I love history and I love food, so I was thrilled to inherit the recipe files of my husband’s great Aunt Olive.
Since Aunt Olive and Uncle Torry had no children, many of their things passed to Jan’s parents, and some of those on to us.
As I sorted through the hundreds of recipes, I felt like I had stepped back in time! Vintage recipes that were clipped from newspapers offered everything from pie making tips from the “Lady of Rose Cottage” to prize winning molasses cookies that included hot mashed potatoes and raisins. (The prize was a princely sum of $5!)
Those yellowed and fragile clippings included practical house hold tips such as how to use kerosene to clean a copper vessel and how to quiet an alarm clock that is too loud. (You put a rubber band around the bell.)
I discovered multiple recipes for organ meats – including beef liver, pork liver loaf, and even one for ” liver and spaghetti en casserole”.
But the one that really made me laugh was the one titled, “Serve Tongue Saucily” with a recipe for beef tongue and horseradish sauce.
I won’t be making any of those any time soon!
I will also not be making any of the varied and abundant recipes featuring prunes.

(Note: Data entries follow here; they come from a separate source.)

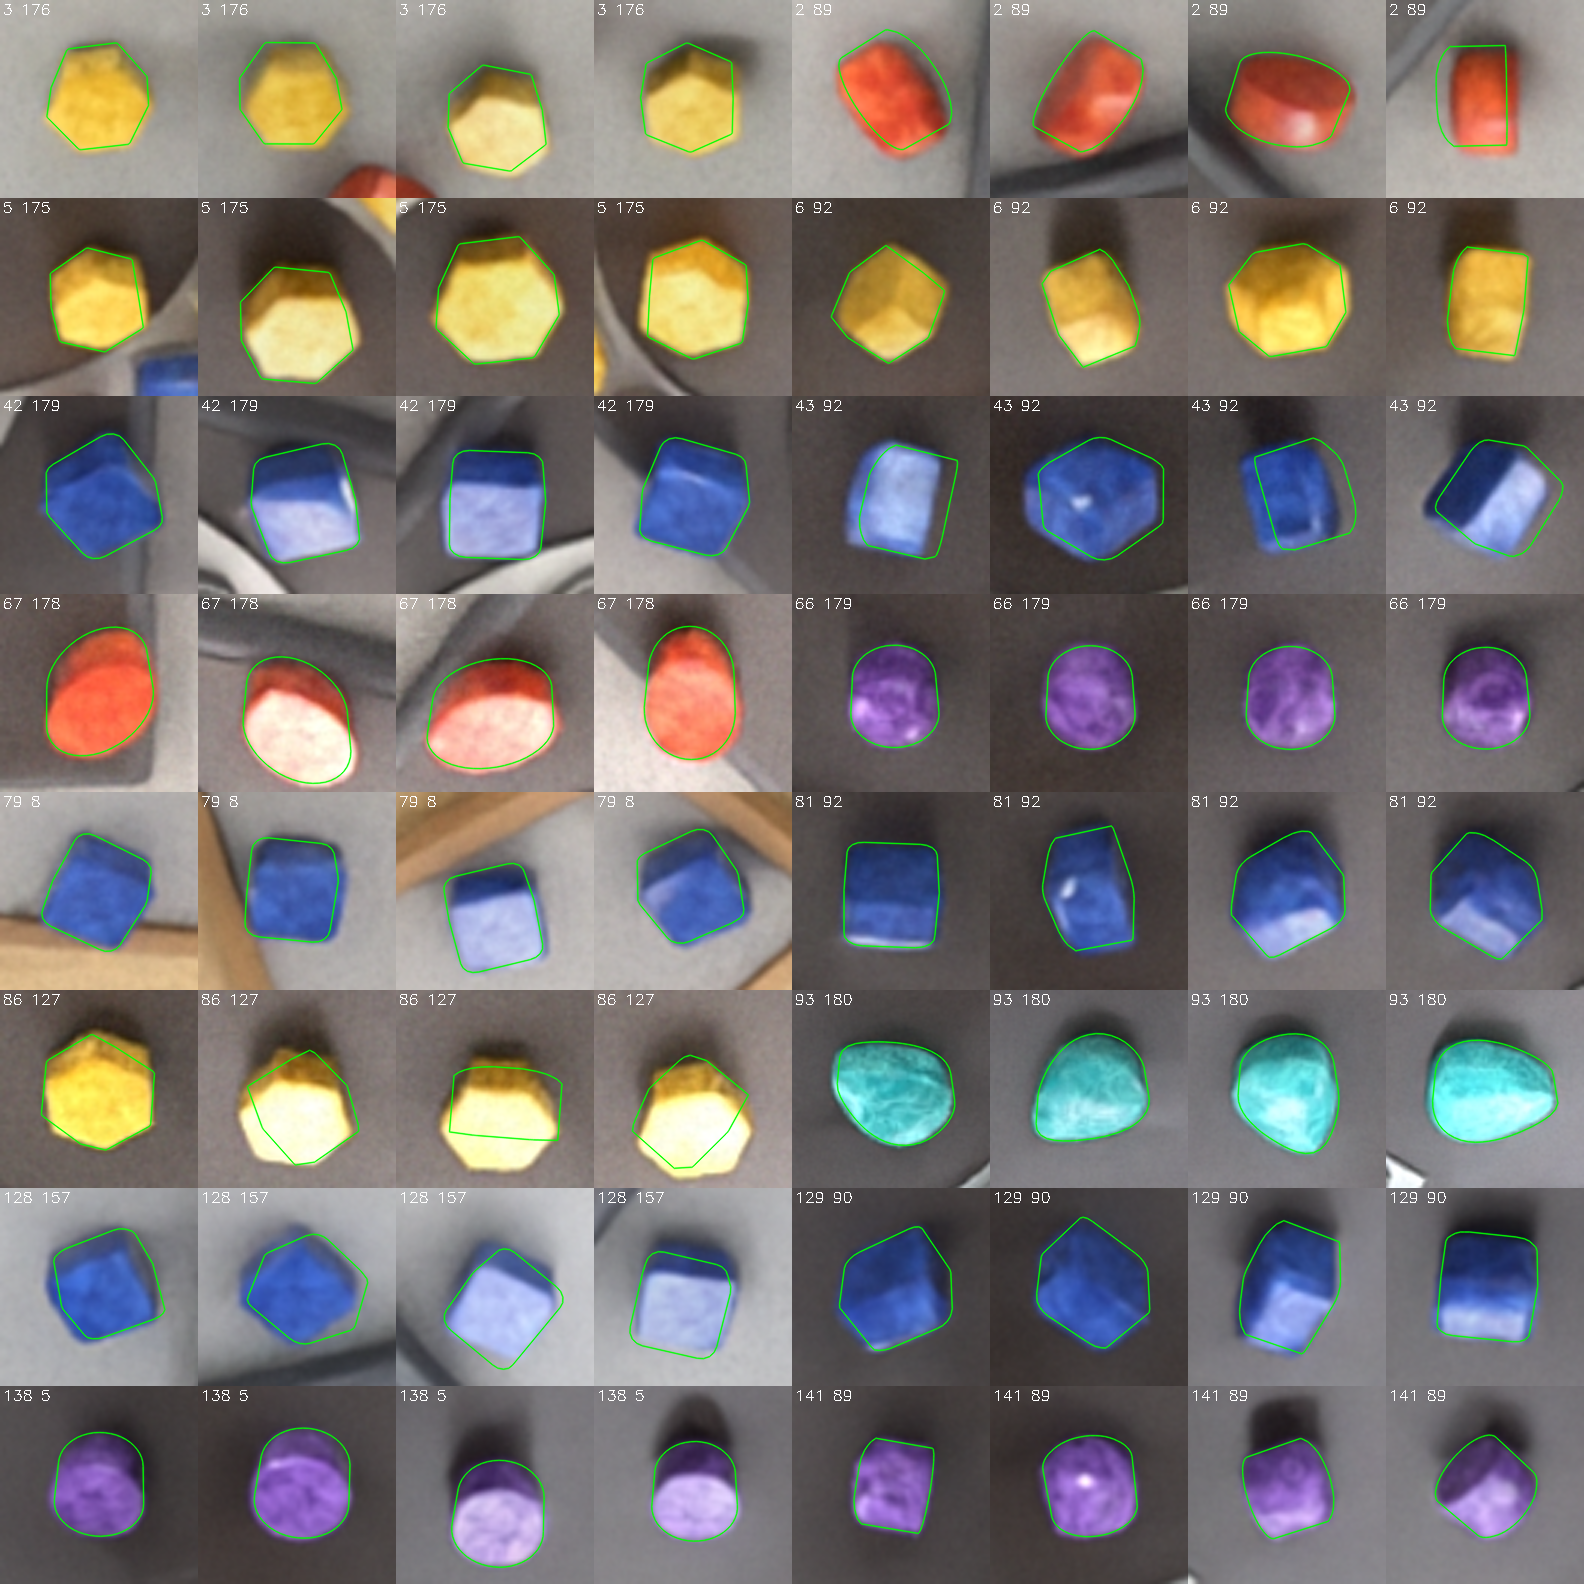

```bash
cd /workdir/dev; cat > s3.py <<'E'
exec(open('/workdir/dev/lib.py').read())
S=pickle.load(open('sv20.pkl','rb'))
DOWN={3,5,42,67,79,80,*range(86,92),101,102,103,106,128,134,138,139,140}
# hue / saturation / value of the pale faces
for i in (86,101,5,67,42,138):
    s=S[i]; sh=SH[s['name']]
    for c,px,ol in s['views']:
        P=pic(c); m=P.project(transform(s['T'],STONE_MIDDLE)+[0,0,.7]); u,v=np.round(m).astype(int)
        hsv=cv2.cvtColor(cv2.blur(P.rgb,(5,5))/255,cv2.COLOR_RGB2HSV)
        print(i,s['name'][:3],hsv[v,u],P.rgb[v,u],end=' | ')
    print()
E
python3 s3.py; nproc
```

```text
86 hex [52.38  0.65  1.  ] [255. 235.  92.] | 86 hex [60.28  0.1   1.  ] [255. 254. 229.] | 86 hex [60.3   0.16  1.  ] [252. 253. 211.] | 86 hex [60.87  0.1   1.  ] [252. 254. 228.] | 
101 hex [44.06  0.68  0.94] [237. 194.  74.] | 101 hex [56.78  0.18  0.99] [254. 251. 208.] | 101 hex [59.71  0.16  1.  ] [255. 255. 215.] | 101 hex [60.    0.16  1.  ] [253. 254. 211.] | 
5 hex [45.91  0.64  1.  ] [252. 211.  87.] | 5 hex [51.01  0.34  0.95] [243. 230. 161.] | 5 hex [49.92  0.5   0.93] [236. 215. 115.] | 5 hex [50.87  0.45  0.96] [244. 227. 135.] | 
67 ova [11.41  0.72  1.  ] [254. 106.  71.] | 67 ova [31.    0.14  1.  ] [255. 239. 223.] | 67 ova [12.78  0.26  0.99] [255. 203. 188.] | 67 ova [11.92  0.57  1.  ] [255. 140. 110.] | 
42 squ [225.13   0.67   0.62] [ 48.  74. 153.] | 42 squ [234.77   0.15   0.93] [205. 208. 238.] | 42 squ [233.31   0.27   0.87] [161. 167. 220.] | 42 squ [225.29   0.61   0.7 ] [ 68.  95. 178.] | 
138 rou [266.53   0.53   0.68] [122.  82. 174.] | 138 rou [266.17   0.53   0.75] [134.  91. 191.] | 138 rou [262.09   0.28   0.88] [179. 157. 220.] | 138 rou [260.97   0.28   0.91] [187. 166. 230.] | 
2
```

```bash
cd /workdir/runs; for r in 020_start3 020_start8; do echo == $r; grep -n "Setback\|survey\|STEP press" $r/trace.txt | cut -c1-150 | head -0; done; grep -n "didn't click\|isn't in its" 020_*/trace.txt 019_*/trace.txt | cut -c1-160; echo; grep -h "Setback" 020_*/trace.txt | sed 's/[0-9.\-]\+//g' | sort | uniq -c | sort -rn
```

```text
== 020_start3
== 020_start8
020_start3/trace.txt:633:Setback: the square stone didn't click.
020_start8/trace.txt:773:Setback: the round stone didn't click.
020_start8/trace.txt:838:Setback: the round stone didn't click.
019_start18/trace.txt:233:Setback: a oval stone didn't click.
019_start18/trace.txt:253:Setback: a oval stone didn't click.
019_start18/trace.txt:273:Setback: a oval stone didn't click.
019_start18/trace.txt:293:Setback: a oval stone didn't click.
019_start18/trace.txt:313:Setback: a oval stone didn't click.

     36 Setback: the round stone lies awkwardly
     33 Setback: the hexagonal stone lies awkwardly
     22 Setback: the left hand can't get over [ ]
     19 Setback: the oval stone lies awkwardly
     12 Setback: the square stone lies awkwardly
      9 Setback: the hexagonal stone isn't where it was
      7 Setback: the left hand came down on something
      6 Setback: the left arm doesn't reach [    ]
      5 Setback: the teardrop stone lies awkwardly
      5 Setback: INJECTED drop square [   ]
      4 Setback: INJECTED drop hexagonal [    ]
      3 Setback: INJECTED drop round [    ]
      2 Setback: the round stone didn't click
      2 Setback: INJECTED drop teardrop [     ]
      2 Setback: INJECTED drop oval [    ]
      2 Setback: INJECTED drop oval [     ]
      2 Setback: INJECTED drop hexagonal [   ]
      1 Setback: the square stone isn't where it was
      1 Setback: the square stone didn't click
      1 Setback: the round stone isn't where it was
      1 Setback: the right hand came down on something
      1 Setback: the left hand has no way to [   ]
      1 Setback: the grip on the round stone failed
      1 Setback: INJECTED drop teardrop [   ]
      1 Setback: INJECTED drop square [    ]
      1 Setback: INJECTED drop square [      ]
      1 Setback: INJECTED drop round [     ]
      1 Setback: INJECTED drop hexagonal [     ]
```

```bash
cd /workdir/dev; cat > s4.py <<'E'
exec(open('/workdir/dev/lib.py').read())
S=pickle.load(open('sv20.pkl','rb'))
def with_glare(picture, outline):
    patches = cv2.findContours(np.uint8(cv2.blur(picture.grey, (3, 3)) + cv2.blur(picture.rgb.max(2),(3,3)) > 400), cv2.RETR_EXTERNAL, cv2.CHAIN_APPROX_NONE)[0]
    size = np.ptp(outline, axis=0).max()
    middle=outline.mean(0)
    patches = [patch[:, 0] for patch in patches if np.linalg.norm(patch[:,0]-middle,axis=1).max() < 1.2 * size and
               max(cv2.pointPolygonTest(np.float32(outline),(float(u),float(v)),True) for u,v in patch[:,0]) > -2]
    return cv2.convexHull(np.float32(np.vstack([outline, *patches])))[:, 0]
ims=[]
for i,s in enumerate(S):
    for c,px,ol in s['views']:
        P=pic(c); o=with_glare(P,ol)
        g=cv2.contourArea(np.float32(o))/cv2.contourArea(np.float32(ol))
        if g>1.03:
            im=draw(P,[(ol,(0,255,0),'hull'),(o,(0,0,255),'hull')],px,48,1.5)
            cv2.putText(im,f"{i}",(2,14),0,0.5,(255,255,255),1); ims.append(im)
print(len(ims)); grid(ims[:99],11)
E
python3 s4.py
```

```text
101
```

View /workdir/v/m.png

These include prune pudding, prune cake, prune bread, prune whip, spiced prunes and even – I kid you not – a handwritten recipe for “Ice Box Prune Ice Cream”.
No. Just no.
How about some Romance Cookies? Or Blueberry Boy Bait? There’s Spanish cake with Sea Foam frosting, Grape Catsup, Pumpkin Pickles, and Dr. Mayo’s recipe for Arthritis.

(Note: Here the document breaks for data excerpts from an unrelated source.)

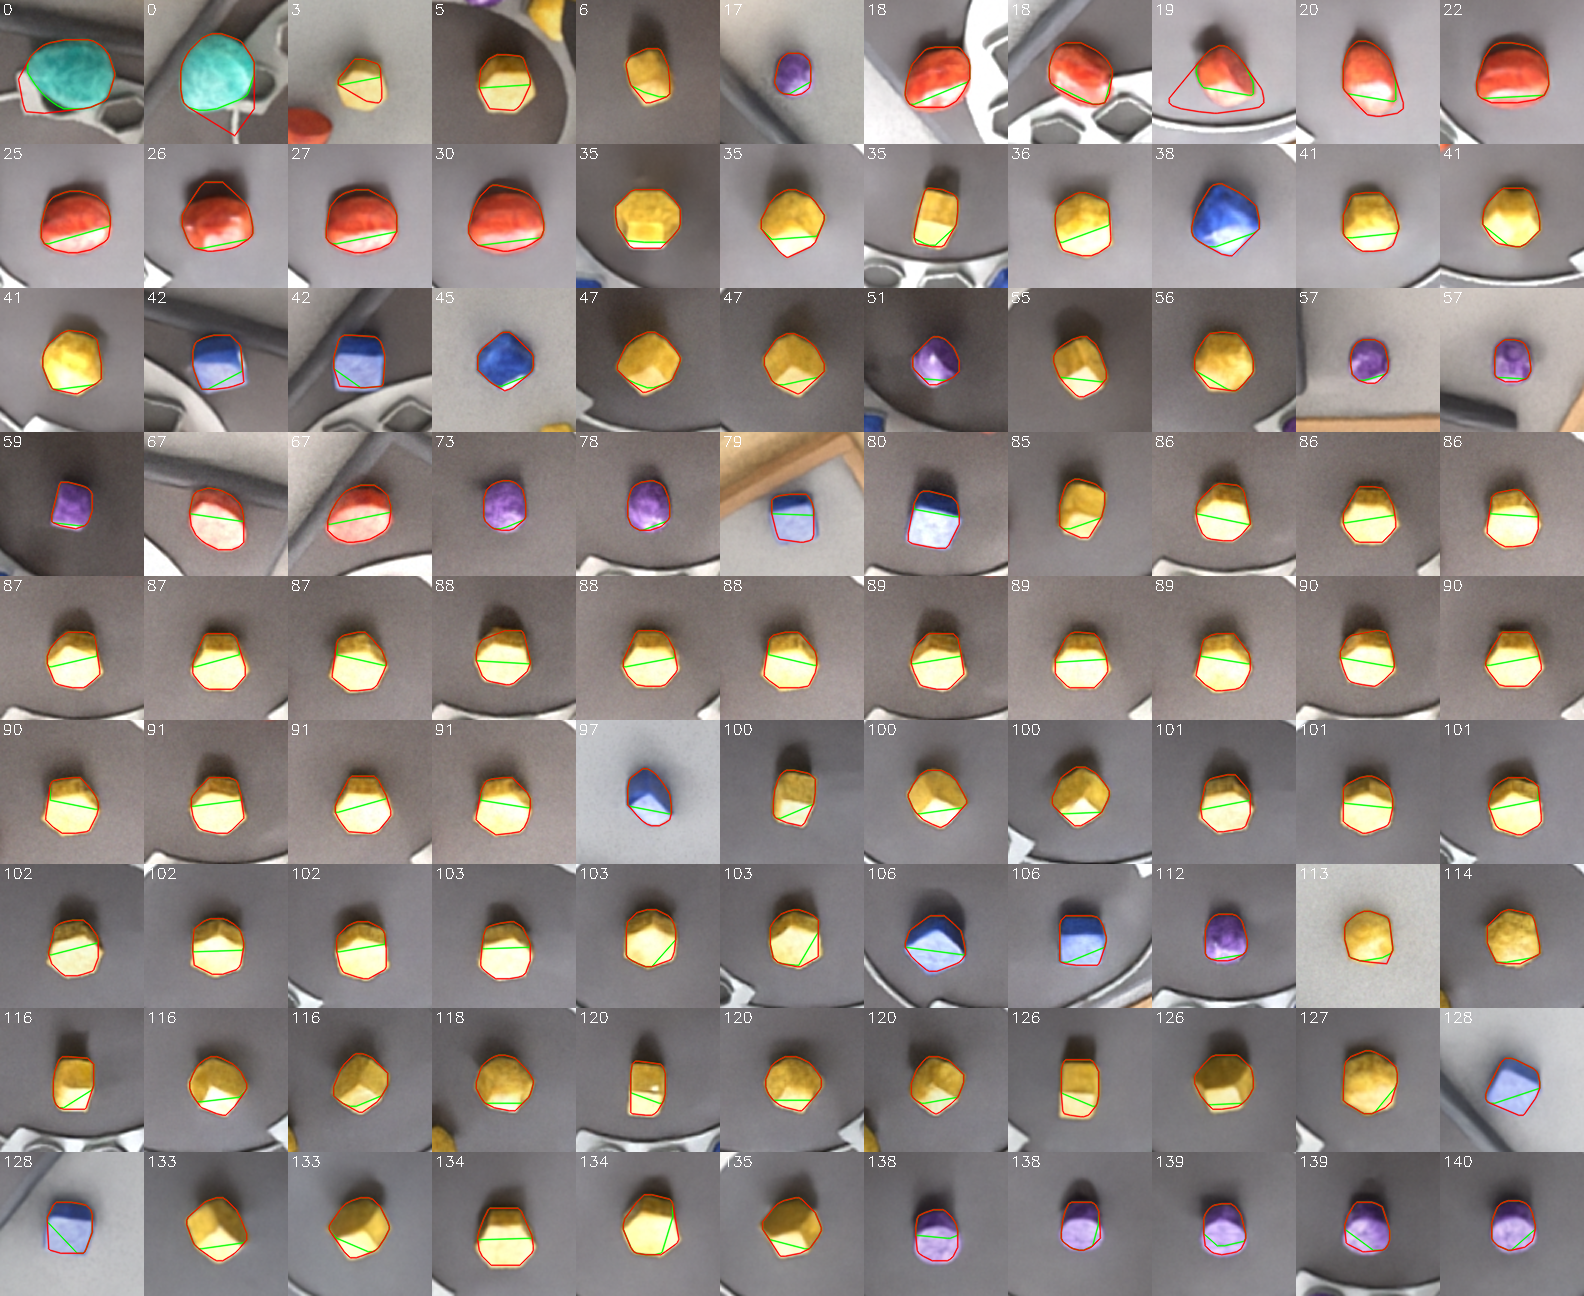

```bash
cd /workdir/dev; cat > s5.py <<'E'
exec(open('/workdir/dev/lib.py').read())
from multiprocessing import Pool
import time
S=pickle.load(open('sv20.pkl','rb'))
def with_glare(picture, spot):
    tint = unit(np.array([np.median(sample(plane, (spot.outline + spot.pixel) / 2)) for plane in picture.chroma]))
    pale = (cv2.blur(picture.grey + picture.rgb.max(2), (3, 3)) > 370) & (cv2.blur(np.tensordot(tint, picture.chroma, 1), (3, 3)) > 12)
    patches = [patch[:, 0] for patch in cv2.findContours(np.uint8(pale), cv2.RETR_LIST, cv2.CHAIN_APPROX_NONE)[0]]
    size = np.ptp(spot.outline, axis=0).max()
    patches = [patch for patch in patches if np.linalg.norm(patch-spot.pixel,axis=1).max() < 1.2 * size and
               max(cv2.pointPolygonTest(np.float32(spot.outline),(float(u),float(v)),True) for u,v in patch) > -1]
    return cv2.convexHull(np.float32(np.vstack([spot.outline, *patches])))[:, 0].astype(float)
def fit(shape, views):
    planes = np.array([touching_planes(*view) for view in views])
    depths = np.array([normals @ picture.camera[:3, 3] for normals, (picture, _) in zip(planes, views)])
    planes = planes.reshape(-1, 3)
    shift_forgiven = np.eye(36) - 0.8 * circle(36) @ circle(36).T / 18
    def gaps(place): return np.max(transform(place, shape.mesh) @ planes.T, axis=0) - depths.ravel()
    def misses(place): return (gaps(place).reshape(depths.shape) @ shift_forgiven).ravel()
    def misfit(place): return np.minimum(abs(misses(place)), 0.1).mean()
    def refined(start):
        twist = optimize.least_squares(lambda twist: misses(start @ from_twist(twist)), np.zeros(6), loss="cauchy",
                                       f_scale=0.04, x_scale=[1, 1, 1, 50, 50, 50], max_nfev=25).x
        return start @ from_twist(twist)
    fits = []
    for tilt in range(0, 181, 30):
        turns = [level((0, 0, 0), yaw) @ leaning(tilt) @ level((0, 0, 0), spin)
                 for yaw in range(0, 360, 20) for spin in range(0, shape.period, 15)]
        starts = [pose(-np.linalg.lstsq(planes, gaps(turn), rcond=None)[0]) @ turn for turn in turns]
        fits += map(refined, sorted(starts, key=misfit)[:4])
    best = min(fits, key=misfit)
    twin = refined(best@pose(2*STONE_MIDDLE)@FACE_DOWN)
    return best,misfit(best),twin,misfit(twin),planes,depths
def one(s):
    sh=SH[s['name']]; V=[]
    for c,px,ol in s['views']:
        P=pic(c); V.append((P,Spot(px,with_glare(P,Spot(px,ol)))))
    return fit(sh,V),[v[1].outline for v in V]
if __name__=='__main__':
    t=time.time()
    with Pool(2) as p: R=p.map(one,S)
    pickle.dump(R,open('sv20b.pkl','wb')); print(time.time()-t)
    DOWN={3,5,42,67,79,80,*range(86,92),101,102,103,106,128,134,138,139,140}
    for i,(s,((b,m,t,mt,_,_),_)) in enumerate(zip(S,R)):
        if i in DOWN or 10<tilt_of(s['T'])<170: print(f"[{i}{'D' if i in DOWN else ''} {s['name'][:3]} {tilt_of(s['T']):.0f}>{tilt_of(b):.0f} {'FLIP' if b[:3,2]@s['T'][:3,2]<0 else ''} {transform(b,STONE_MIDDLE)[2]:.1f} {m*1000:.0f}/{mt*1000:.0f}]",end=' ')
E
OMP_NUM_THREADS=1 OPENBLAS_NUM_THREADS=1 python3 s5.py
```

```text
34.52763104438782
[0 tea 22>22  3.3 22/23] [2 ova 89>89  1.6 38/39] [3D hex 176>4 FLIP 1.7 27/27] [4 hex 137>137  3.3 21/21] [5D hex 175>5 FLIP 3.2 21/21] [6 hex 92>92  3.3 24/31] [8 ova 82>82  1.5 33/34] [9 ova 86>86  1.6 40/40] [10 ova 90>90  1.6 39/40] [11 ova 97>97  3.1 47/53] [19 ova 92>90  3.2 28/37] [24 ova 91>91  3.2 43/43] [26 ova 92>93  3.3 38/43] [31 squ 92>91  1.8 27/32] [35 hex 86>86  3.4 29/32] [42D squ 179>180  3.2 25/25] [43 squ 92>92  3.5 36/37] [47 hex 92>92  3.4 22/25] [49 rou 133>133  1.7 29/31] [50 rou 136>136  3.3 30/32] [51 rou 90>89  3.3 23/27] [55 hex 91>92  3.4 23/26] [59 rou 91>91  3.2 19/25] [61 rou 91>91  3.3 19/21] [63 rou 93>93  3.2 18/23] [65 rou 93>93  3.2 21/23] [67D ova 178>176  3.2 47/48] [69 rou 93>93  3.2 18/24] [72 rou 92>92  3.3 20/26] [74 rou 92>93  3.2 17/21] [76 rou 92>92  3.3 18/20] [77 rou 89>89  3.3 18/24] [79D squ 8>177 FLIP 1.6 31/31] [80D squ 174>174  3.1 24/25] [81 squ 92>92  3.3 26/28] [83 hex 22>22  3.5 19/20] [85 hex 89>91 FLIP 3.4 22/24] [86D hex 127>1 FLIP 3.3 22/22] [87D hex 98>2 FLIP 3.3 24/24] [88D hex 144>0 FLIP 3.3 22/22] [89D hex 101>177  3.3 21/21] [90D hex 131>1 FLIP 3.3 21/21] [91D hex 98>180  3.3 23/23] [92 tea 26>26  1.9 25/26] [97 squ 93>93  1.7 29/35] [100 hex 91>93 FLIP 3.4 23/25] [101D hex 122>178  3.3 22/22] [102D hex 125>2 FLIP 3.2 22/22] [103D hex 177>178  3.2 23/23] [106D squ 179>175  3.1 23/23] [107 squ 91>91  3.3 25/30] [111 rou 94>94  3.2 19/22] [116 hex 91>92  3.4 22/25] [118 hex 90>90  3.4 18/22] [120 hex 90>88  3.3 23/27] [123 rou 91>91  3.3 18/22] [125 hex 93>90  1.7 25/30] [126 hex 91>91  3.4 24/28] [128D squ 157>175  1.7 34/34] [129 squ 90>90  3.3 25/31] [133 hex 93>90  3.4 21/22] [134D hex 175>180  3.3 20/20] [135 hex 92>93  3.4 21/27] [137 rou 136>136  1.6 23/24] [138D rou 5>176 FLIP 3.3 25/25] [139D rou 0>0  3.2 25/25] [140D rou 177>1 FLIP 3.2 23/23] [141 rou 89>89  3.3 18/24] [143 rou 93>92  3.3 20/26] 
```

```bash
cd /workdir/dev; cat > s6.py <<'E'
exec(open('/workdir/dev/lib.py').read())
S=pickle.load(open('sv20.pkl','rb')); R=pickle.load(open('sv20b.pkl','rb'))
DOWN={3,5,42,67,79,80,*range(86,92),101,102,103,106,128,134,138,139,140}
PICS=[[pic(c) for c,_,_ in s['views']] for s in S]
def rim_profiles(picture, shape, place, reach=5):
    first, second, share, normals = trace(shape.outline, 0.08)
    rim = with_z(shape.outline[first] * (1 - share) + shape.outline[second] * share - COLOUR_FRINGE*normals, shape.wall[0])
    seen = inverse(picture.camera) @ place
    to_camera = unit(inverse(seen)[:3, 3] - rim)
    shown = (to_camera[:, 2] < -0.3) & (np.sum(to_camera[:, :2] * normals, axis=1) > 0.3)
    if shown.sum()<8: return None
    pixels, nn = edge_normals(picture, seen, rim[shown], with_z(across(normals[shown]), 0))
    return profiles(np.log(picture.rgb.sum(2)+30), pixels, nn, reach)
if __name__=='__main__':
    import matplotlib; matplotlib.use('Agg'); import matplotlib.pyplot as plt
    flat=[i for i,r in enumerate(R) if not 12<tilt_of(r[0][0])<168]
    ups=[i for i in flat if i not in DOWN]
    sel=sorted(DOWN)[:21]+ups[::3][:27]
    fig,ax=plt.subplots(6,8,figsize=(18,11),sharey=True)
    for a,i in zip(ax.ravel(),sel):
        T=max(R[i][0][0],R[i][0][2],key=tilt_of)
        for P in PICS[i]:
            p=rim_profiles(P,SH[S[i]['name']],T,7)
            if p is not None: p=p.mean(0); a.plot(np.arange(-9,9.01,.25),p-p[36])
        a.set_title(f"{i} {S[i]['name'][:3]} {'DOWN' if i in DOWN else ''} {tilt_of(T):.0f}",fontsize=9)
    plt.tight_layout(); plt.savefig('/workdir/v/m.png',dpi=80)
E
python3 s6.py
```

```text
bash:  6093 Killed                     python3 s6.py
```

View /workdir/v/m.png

I found four identical handwritten recipes for Knute Nelson’s US Senate Bean Soup. There’s a political joke there – but I’m refraining.
Then there are the family recipes: “Mother’s Plum Pudding” and a recipe for Grandma’s Cinnamon Rolls that needed 3 cards to get the details down.
The other 3 card recipe was for Swedish Kringla. That along with the various recipes for Lefse, coffee cake and ginger cookies showed Aunt Olive’s desire to keep her Scandinavian husband happy.
But the treasures I enjoyed most were the little glimpses of daily life that somehow got caught up in the recipes. Like the note and receipt from her favorite blueberry grower.
And most of all the little handwritten note from Olive to Torry simple saying “I’ve been called to a neighbor’s. Back soon, Olive.”
It must have been picked up with a recipe that was out and ended up in her massive collection.
Which now, years later, has become a reminder that these aren’t a random assortment of recipes; these were all collected by someone. Hand picked, chosen for some particular reason. They are a glimpse into Olive’s life, a snapshot of her culinary tastes, her lifestyle, her memories.
I wonder what future generations will think of my massive collection of recipes?
But one thing is for sure – they won’t find any for organ meats.
Or prunes.
Just saying.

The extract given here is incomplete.